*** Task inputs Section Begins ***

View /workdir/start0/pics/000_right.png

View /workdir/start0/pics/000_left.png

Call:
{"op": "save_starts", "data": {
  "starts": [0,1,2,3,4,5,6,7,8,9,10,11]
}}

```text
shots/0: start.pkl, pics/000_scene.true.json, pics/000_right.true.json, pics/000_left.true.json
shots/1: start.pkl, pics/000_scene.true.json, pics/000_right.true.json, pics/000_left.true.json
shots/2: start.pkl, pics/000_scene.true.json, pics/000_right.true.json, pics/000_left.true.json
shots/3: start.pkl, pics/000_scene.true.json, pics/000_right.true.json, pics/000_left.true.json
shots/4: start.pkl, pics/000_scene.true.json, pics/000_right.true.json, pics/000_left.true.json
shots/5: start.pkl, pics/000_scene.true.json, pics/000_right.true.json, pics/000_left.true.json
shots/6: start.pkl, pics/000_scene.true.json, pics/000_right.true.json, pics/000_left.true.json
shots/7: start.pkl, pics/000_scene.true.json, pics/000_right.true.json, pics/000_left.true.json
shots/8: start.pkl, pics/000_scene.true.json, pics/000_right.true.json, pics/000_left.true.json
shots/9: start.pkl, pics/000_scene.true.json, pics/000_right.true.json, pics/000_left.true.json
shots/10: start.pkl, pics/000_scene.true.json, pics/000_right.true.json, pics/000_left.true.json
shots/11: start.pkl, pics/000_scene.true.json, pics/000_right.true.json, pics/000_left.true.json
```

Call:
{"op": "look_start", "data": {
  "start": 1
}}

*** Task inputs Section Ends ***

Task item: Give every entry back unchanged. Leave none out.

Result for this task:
View /workdir/start0/pics/000_right.png

View /workdir/start0/pics/000_left.png

Call:
{"op": "save_starts", "data": {
  "starts": [0,1,2,3,4,5,6,7,8,9,10,11]
}}

```text
shots/0: start.pkl, pics/000_scene.true.json, pics/000_right.true.json, pics/000_left.true.json
shots/1: start.pkl, pics/000_scene.true.json, pics/000_right.true.json, pics/000_left.true.json
shots/2: start.pkl, pics/000_scene.true.json, pics/000_right.true.json, pics/000_left.true.json
shots/3: start.pkl, pics/000_scene.true.json, pics/000_right.true.json, pics/000_left.true.json
shots/4: start.pkl, pics/000_scene.true.json, pics/000_right.true.json, pics/000_left.true.json
shots/5: start.pkl, pics/000_scene.true.json, pics/000_right.true.json, pics/000_left.true.json
shots/6: start.pkl, pics/000_scene.true.json, pics/000_right.true.json, pics/000_left.true.json
shots/7: start.pkl, pics/000_scene.true.json, pics/000_right.true.json, pics/000_left.true.json
shots/8: start.pkl, pics/000_scene.true.json, pics/000_right.true.json, pics/000_left.true.json
shots/9: start.pkl, pics/000_scene.true.json, pics/000_right.true.json, pics/000_left.true.json
shots/10: start.pkl, pics/000_scene.true.json, pics/000_right.true.json, pics/000_left.true.json
shots/11: start.pkl, pics/000_scene.true.json, pics/000_right.true.json, pics/000_left.true.json
```

Call:
{"op": "look_start", "data": {
  "start": 1
}}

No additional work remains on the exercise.